There are over 20 public universities in South Africa, and tuition fees vary depending on the university’s policy, the type of study, and the course length.
However, according to data from Old Mutual, the average cost of sending a graduate to university in South Africa in 2023 and 2024 is R55,900.
Concerningly, this cost is expected to rise to R95,700 by 2030 and reach R177,200 by 2038.
Understanding the rapidly increasing cost of education is crucial, especially given the tough economic environment South Africans face in 2024, which has started to bite parents—especially young families.

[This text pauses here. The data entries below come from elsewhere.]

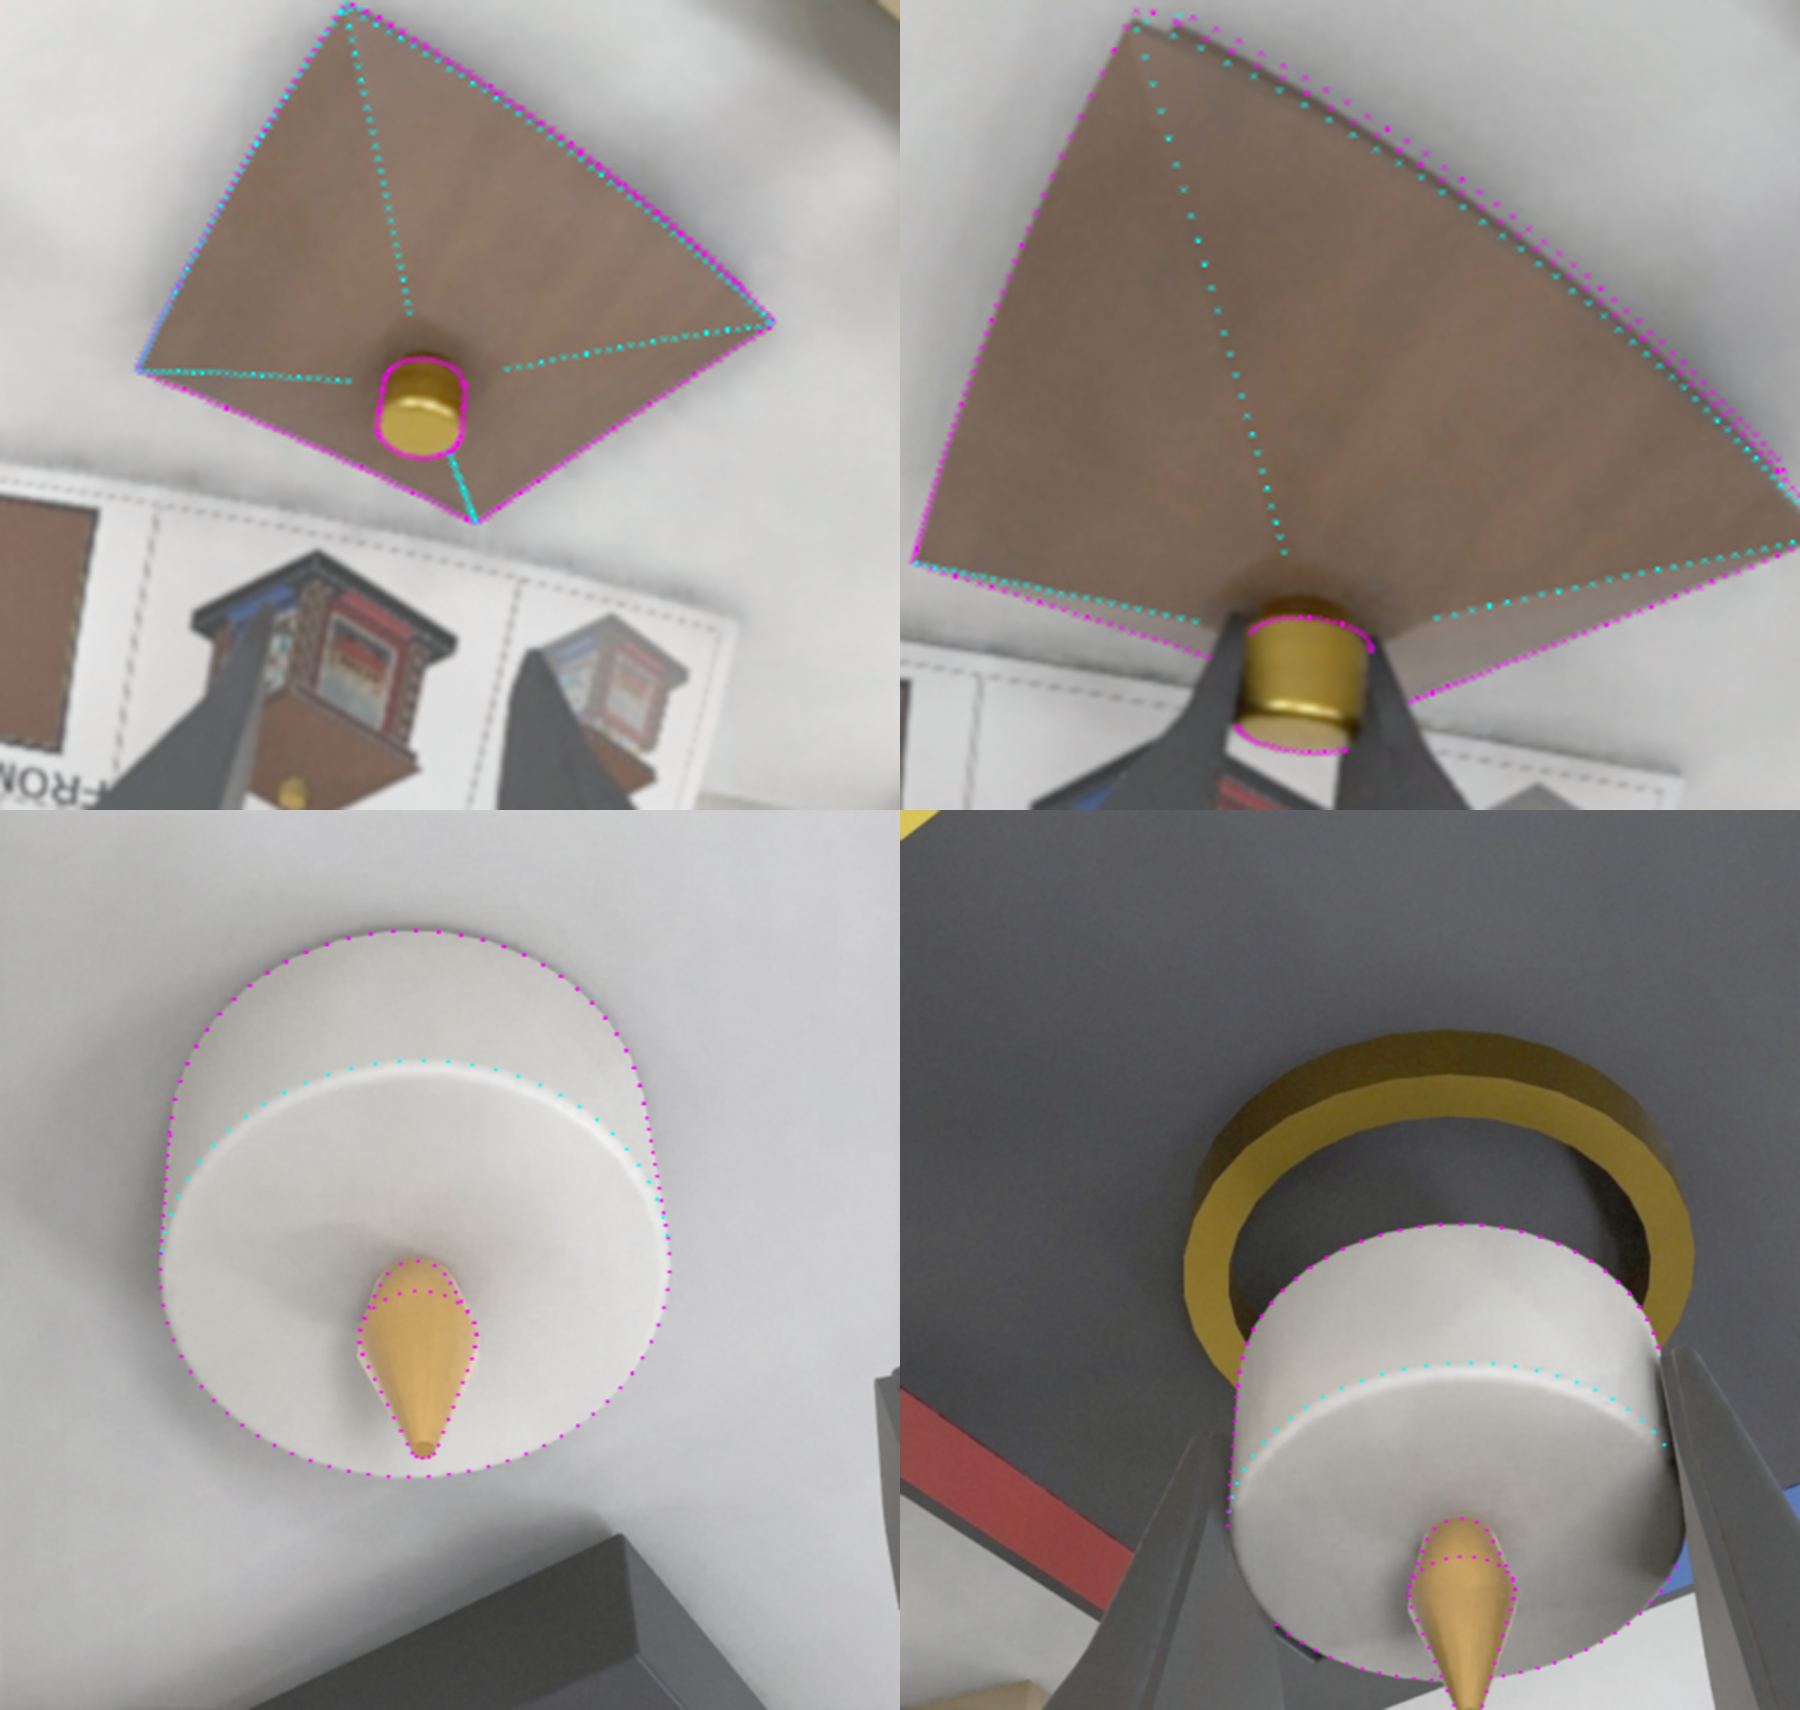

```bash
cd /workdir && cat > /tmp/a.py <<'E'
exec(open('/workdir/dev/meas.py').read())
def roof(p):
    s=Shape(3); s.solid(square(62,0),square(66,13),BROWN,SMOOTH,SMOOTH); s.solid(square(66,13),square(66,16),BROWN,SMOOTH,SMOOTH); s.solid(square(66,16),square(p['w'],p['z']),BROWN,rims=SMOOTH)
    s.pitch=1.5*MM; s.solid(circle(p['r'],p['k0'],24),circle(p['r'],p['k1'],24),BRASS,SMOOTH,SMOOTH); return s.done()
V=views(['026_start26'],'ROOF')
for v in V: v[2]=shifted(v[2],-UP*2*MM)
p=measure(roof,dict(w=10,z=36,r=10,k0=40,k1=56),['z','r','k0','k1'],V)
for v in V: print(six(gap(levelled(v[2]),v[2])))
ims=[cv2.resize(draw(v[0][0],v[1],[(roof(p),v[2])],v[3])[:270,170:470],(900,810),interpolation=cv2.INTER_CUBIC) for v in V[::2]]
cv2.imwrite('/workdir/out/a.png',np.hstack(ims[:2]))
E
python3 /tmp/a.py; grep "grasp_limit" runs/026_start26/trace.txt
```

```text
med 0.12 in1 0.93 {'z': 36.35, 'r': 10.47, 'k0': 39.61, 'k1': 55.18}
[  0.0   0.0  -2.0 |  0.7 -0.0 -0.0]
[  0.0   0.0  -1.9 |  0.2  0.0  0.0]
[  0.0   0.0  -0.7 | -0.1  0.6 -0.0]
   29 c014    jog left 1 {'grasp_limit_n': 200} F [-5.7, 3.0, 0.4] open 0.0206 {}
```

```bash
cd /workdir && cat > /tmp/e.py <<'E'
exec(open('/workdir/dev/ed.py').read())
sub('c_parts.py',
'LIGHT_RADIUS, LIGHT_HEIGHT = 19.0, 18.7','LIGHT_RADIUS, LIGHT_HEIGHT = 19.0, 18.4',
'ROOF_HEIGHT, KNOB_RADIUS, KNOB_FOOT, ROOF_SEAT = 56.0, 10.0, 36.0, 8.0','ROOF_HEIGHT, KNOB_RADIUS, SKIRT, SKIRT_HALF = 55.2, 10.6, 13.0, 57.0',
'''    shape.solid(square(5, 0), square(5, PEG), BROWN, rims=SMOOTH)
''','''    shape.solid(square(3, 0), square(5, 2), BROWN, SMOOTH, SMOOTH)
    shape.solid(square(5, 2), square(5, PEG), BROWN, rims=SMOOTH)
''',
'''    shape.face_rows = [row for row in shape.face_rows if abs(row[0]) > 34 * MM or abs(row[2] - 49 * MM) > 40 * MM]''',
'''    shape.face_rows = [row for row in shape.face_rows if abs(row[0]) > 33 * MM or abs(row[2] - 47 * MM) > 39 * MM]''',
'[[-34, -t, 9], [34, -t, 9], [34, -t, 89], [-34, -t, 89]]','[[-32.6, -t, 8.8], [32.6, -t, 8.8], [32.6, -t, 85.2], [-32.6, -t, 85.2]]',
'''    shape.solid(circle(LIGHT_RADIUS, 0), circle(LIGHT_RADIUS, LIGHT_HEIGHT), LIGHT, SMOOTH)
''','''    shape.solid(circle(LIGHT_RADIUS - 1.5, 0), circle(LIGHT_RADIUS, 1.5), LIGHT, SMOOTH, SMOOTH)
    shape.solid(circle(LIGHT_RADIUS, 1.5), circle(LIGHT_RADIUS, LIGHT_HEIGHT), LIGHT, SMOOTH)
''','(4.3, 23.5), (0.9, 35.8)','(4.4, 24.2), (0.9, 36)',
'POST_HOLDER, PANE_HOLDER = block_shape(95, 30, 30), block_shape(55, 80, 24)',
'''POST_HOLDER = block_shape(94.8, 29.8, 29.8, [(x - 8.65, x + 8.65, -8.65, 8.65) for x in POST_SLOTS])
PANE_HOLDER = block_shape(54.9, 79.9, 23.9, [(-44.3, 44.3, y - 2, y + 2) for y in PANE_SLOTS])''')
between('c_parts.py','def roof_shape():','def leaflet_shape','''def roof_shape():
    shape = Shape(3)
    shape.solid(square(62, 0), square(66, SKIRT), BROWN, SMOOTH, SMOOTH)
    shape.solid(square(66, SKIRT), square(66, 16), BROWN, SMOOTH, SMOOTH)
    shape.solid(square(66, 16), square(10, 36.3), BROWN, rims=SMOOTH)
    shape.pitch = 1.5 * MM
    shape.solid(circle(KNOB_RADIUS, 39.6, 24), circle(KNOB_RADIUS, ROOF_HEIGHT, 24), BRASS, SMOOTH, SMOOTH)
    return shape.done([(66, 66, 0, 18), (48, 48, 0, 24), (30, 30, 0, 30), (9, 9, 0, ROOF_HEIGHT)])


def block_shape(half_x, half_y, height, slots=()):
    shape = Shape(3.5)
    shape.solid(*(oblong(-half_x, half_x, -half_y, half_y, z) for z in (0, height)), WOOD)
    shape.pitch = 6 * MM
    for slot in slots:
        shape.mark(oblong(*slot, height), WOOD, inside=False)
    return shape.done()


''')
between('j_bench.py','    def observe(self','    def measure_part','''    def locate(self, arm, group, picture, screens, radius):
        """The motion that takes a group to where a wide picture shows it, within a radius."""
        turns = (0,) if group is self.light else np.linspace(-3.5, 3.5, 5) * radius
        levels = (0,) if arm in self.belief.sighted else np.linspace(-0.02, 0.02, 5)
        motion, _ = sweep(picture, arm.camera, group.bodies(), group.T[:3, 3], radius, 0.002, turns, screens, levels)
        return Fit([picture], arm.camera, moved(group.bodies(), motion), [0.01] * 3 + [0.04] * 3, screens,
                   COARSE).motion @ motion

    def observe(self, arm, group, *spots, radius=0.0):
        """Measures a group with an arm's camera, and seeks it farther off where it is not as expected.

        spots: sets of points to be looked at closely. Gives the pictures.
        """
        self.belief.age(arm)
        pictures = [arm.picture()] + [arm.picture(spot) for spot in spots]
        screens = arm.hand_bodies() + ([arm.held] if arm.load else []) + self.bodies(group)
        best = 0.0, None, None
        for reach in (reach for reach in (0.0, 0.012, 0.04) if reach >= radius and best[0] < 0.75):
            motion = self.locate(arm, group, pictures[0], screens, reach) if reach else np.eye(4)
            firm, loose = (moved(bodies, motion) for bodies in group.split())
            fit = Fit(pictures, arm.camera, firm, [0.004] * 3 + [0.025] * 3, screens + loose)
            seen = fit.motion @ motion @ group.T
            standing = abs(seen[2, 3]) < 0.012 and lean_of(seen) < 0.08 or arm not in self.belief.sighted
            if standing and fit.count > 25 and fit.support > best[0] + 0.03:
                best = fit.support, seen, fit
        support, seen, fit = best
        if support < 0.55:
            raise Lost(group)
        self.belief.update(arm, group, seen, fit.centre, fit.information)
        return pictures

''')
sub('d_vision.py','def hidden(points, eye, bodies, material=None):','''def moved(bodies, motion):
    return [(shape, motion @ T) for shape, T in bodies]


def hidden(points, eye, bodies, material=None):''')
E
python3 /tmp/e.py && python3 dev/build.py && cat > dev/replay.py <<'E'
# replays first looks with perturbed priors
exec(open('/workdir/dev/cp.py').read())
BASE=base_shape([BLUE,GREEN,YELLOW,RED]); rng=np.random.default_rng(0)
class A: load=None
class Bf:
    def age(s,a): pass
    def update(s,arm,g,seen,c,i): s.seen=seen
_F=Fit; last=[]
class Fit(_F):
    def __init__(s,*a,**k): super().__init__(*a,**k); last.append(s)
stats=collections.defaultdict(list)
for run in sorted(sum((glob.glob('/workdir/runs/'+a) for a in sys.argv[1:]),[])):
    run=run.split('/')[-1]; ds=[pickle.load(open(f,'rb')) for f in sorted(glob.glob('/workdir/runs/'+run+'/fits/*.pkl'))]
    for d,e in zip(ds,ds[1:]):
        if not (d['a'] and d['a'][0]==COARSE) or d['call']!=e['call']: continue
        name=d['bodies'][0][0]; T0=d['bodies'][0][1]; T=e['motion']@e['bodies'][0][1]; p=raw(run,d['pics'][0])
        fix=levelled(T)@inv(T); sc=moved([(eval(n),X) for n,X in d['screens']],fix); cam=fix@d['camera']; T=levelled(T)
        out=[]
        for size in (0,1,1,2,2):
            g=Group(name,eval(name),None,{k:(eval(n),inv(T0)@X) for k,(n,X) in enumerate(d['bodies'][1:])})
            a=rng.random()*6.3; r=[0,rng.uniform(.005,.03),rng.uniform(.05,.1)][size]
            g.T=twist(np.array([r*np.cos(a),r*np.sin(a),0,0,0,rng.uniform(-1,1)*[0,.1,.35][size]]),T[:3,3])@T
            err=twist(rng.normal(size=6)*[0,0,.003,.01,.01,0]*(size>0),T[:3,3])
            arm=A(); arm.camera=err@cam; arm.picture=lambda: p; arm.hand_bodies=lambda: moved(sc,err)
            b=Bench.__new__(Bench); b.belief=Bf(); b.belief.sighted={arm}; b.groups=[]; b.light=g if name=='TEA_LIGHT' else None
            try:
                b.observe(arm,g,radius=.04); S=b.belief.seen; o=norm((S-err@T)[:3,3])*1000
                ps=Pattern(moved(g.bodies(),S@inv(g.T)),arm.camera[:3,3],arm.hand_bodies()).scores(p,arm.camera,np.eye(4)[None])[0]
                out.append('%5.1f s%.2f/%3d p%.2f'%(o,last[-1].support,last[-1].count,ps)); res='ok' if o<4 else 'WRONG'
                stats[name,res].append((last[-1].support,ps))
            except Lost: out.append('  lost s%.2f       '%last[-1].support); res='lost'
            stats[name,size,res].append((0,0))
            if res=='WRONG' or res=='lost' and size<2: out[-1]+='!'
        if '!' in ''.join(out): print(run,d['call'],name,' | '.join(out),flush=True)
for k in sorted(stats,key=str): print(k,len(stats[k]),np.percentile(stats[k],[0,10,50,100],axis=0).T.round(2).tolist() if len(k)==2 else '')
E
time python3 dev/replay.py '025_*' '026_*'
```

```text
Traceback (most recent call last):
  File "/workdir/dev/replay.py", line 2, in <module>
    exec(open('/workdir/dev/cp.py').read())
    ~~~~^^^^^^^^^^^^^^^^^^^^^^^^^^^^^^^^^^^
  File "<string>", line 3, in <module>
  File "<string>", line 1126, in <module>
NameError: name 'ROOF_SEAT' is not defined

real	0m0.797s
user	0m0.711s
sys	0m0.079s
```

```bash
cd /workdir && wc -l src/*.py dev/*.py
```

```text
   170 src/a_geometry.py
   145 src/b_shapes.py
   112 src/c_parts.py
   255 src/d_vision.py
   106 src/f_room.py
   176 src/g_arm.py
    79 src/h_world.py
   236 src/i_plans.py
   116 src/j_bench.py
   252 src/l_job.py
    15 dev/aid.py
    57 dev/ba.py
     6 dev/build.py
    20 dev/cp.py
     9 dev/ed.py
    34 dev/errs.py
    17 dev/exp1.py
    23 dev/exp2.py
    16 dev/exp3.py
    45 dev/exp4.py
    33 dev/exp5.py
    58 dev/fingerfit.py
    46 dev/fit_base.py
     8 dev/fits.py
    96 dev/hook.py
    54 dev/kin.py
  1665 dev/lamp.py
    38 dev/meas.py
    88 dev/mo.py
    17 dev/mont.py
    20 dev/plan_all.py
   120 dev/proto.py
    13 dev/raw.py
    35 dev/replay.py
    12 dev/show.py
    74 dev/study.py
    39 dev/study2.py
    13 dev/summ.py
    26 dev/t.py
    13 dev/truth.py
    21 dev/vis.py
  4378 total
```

Curro noted in its financial results published in March that enrolment numbers showed that some parents are struggling due to the higher cost of living in South Africa.
The group said young families have been hit hard by the rampant hikes in the cost of living in South Africa, which has resulted in a reduction in the enrolments of learners in the youngest grades of primary schools.
Furthermore, a survey conducted by 1Life noted that 65% of parents were very worried about paying school fees in general.
According to Marnus Mostert, a franchise principal and financial adviser, navigating debt obligations in South Africa poses a significant challenge, especially given the prevailing high interest rates.
As a result, he added that individuals, including parents, find themselves halting education payments to address pressing debt concerns.
“This short-term solution, however, overlooks the plethora of strategies available to manage debt while still pursuing essential financial objectives like education,” said Mostert.
He stressed that the longer you wait to start saving for your children’s education expenses, the harder it will be.
To illustrate this, Mostert showed the escalating monthly payments required to afford a 3-year degree considering university fees in 2024—as estimated by Old Mutual—and how hard it gets the longer you wait.
Age of child when you start saving | Monthly instalment needed | Investment value now |
---|---|---|
0 | R1 118 | R199 801 |
5 | R1 414 | R190 802 |
10 | R2 097 | R182 209 |
15 | R5 100 | R174 003 |
Mostert’s calculations show that saving just over R1,000 a month from when the child is born will build to almost R200,000—which could comfortably cover three years’ tuition fees and any miscellaneous expenses.
However, if you wait until your child is 15 years old, the monthly instalments needed quadruple, and the value drops to R174,000.
While both scenarios come close in value, the latter of over R5,000 per month could put a family into trouble if the economy experiences any turmoil—much like South Africa and many other parts of the world after the Covid-19 pandemic.
“Budgeting, often underestimated, holds significant power, particularly for parents, as education gains increasing importance in society,” said Mostart.